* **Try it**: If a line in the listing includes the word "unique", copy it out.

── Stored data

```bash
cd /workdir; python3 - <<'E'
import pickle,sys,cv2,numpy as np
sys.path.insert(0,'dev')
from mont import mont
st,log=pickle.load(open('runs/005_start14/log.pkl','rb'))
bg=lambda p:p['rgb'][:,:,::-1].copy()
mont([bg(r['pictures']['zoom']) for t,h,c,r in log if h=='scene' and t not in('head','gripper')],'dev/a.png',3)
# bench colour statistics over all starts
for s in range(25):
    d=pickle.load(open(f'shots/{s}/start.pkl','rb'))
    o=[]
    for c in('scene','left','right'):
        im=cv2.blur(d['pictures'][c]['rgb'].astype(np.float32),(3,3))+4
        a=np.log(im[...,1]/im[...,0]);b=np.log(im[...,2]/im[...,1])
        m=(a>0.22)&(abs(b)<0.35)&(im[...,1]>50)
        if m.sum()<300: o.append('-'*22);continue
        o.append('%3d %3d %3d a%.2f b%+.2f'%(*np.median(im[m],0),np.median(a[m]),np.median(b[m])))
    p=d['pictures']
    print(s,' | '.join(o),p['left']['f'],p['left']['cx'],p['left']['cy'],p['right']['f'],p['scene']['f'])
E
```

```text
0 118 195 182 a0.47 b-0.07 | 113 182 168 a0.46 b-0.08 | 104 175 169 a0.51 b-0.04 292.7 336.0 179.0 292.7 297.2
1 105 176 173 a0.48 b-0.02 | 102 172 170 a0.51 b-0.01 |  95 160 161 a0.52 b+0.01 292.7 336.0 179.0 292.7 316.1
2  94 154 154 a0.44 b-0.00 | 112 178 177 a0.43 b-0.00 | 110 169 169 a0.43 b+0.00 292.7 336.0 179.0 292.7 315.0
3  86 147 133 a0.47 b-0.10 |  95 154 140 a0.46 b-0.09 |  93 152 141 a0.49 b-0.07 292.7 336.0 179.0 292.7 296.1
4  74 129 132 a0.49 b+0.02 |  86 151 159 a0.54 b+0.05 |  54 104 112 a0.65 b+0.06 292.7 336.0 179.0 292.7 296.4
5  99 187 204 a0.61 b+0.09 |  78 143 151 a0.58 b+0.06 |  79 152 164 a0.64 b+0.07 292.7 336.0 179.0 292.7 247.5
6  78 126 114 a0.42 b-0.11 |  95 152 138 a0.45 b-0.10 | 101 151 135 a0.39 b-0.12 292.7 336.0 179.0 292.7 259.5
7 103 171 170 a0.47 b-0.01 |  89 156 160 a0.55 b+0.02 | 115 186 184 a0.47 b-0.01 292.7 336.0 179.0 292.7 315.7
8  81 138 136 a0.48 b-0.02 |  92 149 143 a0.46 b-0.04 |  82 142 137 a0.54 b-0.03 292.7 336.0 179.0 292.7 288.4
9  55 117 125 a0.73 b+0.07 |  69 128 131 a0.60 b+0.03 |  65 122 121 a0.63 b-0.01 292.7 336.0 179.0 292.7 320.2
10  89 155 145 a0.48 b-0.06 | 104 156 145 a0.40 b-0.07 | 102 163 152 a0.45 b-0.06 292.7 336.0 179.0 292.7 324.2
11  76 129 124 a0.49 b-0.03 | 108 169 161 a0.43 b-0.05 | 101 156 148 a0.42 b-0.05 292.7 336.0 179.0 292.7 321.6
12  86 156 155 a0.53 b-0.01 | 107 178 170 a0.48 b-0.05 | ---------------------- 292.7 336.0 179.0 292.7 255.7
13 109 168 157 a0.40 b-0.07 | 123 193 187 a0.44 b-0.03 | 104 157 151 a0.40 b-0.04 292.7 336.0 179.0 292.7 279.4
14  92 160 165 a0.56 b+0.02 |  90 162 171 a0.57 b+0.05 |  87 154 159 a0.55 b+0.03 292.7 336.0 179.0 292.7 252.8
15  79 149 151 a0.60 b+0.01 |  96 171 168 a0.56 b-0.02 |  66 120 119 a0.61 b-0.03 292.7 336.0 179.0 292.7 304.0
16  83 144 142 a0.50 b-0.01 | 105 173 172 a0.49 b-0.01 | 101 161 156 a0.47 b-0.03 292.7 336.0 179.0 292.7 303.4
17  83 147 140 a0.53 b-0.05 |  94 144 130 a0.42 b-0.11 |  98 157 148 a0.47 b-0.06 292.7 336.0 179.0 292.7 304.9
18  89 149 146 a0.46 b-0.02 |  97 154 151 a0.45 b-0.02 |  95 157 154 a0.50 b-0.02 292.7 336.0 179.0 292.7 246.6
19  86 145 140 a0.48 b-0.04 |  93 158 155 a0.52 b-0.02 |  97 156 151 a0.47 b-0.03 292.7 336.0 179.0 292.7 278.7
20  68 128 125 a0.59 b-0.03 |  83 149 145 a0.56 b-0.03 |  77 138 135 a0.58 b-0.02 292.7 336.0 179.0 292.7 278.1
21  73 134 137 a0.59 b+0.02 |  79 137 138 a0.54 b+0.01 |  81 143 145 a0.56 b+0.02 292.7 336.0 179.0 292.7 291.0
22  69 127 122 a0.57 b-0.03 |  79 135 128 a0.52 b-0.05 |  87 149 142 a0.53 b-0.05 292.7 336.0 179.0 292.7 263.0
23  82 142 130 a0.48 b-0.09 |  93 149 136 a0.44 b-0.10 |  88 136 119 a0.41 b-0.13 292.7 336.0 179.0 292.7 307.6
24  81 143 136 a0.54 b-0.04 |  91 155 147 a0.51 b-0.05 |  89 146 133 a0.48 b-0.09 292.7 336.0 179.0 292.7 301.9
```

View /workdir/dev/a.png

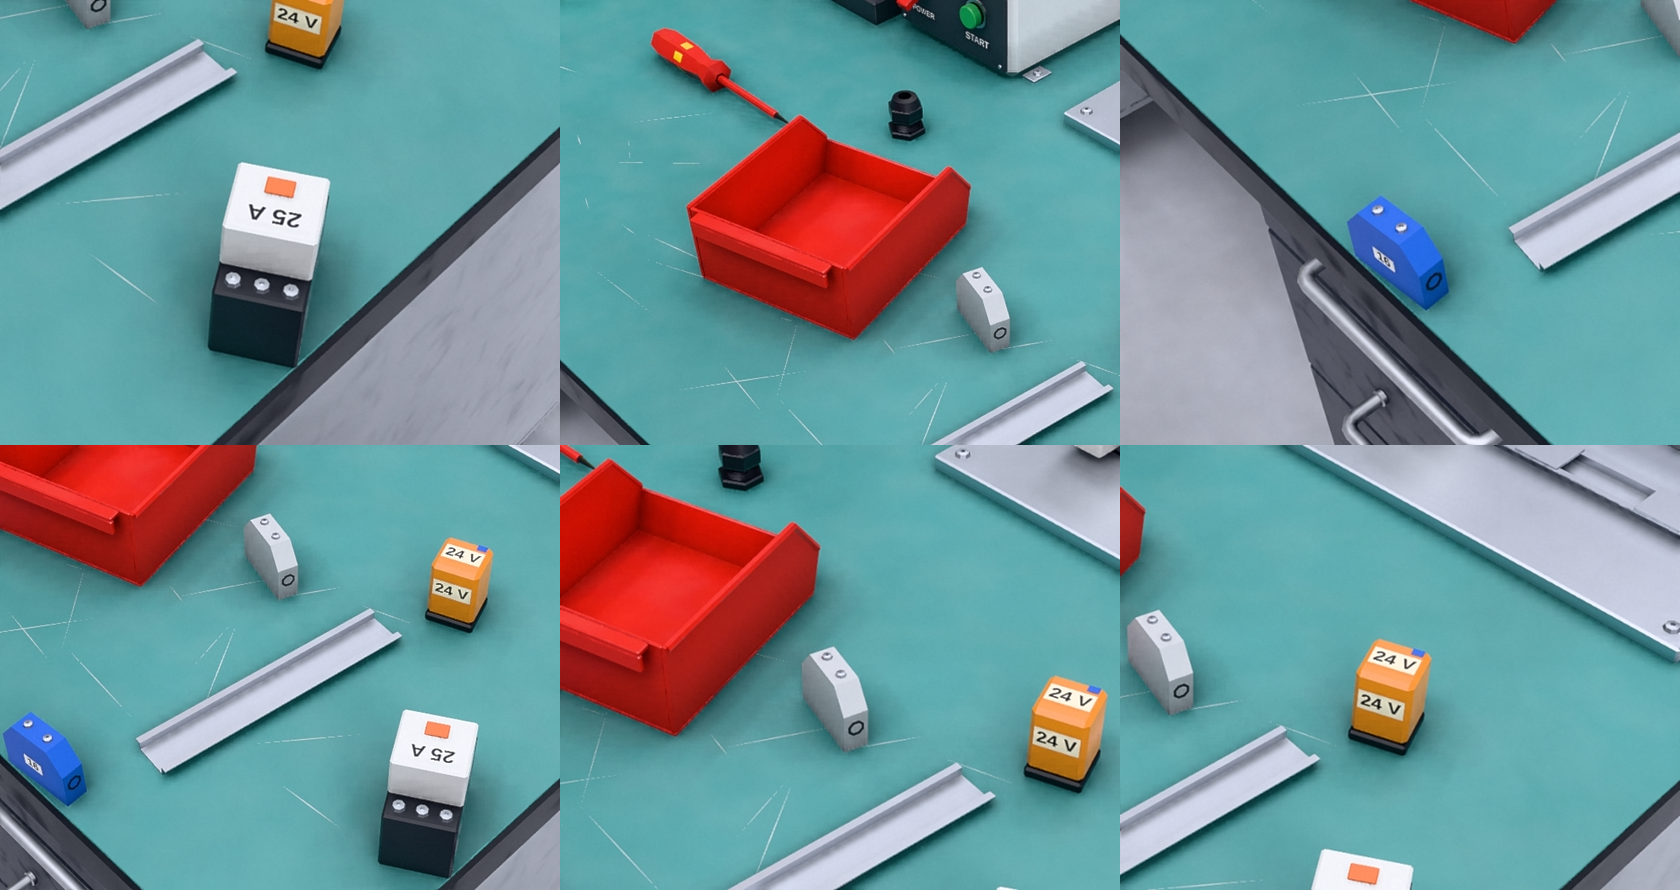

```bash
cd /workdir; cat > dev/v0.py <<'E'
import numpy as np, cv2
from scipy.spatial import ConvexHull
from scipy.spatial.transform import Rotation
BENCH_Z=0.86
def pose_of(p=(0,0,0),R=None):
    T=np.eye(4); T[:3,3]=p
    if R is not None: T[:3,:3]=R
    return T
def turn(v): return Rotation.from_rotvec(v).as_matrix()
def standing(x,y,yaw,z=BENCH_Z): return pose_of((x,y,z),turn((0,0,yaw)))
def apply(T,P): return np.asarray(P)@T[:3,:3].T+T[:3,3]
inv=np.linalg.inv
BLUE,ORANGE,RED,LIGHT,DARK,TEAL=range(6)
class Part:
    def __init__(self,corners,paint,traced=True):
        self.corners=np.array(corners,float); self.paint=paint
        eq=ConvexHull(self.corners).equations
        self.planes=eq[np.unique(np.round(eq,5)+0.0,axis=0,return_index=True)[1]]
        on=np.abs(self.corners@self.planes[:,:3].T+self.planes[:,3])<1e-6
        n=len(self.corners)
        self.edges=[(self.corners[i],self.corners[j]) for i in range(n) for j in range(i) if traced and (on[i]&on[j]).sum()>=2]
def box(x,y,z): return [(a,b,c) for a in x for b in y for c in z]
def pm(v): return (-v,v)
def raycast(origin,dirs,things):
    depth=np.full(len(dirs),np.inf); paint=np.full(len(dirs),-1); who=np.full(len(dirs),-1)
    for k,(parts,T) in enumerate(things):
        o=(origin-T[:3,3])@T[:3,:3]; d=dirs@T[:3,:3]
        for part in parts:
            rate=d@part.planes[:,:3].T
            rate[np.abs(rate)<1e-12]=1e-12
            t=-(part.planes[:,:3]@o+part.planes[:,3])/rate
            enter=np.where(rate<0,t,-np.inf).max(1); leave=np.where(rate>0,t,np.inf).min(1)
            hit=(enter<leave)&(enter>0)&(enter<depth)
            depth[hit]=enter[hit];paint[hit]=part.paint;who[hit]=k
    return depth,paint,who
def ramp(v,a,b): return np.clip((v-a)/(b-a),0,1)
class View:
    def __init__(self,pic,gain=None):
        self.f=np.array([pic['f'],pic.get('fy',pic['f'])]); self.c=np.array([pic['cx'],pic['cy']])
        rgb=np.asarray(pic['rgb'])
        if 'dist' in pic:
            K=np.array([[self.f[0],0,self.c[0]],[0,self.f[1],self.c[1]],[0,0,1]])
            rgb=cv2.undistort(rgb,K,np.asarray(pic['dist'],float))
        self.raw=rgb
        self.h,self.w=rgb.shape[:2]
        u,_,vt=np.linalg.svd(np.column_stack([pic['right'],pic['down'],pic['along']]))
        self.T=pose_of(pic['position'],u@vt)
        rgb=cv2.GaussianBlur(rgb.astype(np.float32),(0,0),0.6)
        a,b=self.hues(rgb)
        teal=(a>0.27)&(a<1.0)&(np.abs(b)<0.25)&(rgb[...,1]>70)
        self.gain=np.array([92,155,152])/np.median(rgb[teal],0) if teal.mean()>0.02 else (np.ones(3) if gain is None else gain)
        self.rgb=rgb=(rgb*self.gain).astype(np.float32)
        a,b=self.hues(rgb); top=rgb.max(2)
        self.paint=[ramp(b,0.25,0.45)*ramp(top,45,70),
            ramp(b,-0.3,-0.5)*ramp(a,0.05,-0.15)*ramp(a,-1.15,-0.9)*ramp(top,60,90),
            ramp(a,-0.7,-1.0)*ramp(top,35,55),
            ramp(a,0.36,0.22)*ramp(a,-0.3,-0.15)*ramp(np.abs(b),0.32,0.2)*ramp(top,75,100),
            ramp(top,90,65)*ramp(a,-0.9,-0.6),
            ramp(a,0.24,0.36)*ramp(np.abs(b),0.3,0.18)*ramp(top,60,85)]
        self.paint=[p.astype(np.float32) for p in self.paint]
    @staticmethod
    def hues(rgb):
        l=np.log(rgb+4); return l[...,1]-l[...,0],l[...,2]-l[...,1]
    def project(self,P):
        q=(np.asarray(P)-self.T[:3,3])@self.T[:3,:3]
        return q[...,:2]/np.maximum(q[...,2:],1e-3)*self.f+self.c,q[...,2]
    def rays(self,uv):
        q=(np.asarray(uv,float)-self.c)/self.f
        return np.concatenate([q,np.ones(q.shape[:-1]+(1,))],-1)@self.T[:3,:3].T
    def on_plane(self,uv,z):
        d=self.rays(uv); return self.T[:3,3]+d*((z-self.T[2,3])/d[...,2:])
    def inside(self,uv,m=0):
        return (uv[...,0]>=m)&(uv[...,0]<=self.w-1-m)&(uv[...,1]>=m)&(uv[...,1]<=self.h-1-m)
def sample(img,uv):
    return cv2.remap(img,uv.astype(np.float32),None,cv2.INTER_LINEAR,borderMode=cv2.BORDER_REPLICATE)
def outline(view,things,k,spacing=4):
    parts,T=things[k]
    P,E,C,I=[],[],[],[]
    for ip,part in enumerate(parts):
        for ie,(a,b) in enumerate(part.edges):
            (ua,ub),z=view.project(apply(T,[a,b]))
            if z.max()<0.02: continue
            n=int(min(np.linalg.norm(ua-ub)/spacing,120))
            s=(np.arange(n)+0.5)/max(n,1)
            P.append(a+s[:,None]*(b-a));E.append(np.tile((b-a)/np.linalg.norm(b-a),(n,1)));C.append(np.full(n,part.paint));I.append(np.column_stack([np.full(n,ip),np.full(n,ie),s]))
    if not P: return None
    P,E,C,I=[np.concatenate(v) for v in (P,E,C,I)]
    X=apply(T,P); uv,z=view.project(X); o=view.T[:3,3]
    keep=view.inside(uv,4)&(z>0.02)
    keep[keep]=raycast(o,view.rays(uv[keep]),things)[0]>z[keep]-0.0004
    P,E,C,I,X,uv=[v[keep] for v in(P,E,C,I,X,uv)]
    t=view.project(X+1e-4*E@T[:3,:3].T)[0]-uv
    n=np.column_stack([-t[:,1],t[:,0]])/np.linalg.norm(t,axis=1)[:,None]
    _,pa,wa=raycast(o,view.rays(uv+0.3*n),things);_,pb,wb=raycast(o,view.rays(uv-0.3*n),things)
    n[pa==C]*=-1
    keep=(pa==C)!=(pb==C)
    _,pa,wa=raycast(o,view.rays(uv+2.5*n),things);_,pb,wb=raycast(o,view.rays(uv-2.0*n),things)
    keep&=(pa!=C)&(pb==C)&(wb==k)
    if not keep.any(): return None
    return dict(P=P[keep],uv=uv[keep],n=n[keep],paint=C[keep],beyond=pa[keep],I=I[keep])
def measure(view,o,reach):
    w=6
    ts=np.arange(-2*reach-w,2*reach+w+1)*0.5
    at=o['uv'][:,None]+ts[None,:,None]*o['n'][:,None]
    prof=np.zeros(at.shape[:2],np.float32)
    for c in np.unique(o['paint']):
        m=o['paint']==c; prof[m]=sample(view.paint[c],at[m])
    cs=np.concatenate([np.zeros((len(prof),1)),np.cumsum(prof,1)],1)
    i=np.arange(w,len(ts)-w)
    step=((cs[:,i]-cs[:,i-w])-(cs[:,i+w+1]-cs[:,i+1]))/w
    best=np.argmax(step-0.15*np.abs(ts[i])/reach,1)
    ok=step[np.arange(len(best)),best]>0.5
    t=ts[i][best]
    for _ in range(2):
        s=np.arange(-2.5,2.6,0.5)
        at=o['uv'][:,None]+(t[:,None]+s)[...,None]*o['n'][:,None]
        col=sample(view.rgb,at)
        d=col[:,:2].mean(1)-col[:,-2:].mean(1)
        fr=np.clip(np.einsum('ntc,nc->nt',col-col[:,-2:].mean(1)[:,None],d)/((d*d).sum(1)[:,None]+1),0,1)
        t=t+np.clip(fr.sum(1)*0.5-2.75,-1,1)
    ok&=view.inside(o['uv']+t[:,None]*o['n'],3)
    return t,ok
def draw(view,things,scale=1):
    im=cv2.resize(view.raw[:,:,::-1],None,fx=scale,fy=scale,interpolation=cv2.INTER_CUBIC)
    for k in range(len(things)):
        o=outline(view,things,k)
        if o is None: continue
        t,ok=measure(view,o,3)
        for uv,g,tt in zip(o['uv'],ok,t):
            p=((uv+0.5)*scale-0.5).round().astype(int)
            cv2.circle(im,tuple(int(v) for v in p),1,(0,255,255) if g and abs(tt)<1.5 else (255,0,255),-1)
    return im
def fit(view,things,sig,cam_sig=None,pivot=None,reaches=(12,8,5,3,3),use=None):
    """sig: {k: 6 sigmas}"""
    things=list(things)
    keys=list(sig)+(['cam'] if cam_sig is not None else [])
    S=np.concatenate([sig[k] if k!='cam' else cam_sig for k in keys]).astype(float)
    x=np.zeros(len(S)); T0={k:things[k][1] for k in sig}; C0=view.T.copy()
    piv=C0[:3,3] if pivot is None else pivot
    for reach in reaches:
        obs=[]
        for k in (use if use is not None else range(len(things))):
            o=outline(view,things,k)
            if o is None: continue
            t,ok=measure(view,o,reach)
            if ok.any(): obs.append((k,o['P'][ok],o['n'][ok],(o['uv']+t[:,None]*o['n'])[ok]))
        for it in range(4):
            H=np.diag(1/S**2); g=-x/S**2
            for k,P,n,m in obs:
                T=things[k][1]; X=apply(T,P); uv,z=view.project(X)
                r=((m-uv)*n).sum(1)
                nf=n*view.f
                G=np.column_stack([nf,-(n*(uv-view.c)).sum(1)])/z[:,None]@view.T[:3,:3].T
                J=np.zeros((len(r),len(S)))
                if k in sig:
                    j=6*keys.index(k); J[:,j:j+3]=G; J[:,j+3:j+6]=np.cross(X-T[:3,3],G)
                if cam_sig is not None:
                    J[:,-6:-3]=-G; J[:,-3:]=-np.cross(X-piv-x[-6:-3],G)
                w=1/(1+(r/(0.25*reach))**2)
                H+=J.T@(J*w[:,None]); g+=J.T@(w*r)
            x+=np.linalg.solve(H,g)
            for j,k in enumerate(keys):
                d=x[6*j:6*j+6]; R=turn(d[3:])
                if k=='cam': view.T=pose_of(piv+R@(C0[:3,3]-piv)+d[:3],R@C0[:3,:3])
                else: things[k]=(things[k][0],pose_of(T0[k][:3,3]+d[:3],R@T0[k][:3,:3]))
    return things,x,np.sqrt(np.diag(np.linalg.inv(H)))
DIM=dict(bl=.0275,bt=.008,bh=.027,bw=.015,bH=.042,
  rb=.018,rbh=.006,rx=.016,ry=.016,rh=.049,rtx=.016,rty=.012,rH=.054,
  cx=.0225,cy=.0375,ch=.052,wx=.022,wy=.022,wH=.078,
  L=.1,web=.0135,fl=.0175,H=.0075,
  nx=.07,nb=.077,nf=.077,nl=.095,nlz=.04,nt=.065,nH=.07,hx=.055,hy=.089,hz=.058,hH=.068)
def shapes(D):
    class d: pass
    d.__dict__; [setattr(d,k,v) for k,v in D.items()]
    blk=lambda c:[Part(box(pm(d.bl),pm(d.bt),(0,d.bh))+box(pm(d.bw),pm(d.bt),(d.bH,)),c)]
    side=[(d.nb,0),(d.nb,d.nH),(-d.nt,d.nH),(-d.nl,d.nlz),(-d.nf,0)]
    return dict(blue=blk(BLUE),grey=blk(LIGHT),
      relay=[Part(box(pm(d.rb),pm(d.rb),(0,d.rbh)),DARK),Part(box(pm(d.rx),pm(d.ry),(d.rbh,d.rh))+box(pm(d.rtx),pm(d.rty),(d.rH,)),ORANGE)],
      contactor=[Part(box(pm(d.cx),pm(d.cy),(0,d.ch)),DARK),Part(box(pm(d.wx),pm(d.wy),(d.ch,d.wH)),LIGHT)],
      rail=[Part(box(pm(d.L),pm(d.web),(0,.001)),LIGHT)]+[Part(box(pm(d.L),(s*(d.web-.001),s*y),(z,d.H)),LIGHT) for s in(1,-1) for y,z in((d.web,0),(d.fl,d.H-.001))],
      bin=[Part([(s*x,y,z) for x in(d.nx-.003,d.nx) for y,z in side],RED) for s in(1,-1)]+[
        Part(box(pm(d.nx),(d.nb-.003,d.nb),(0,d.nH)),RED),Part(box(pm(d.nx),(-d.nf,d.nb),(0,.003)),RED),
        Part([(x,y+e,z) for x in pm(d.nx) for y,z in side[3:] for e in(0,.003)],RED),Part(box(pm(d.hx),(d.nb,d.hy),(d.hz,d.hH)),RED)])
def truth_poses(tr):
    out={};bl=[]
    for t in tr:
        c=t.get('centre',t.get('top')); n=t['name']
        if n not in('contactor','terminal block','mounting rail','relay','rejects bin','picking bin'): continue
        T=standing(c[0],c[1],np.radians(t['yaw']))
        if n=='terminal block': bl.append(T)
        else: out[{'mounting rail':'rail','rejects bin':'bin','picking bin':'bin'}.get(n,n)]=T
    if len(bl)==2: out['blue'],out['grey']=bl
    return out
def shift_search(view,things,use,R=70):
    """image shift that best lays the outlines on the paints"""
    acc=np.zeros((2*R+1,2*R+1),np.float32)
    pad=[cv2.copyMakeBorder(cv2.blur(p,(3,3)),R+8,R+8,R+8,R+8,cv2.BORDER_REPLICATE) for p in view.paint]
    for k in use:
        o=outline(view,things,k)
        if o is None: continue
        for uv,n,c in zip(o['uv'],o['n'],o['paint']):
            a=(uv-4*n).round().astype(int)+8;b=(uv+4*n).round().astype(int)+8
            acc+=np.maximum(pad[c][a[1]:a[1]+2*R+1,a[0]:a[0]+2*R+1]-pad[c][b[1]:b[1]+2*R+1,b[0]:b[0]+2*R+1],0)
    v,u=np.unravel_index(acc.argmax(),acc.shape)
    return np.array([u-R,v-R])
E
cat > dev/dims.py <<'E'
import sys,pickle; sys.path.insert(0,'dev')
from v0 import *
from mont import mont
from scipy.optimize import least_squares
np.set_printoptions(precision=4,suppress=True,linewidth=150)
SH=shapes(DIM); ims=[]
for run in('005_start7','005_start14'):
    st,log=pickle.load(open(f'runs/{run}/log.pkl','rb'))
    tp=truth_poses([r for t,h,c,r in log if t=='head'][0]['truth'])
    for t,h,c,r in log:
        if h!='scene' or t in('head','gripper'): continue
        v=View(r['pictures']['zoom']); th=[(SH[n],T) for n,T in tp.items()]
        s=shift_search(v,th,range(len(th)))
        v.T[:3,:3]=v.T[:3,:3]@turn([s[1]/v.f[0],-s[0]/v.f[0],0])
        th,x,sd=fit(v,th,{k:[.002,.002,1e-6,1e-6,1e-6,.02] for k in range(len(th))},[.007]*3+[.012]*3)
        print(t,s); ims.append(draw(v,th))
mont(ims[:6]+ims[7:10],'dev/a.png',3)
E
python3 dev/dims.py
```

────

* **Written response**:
        self.planes=eq[np.unique(np.round(eq,5)+0.0,axis=0,return_index=True)[1]]
    for c in np.unique(o['paint']):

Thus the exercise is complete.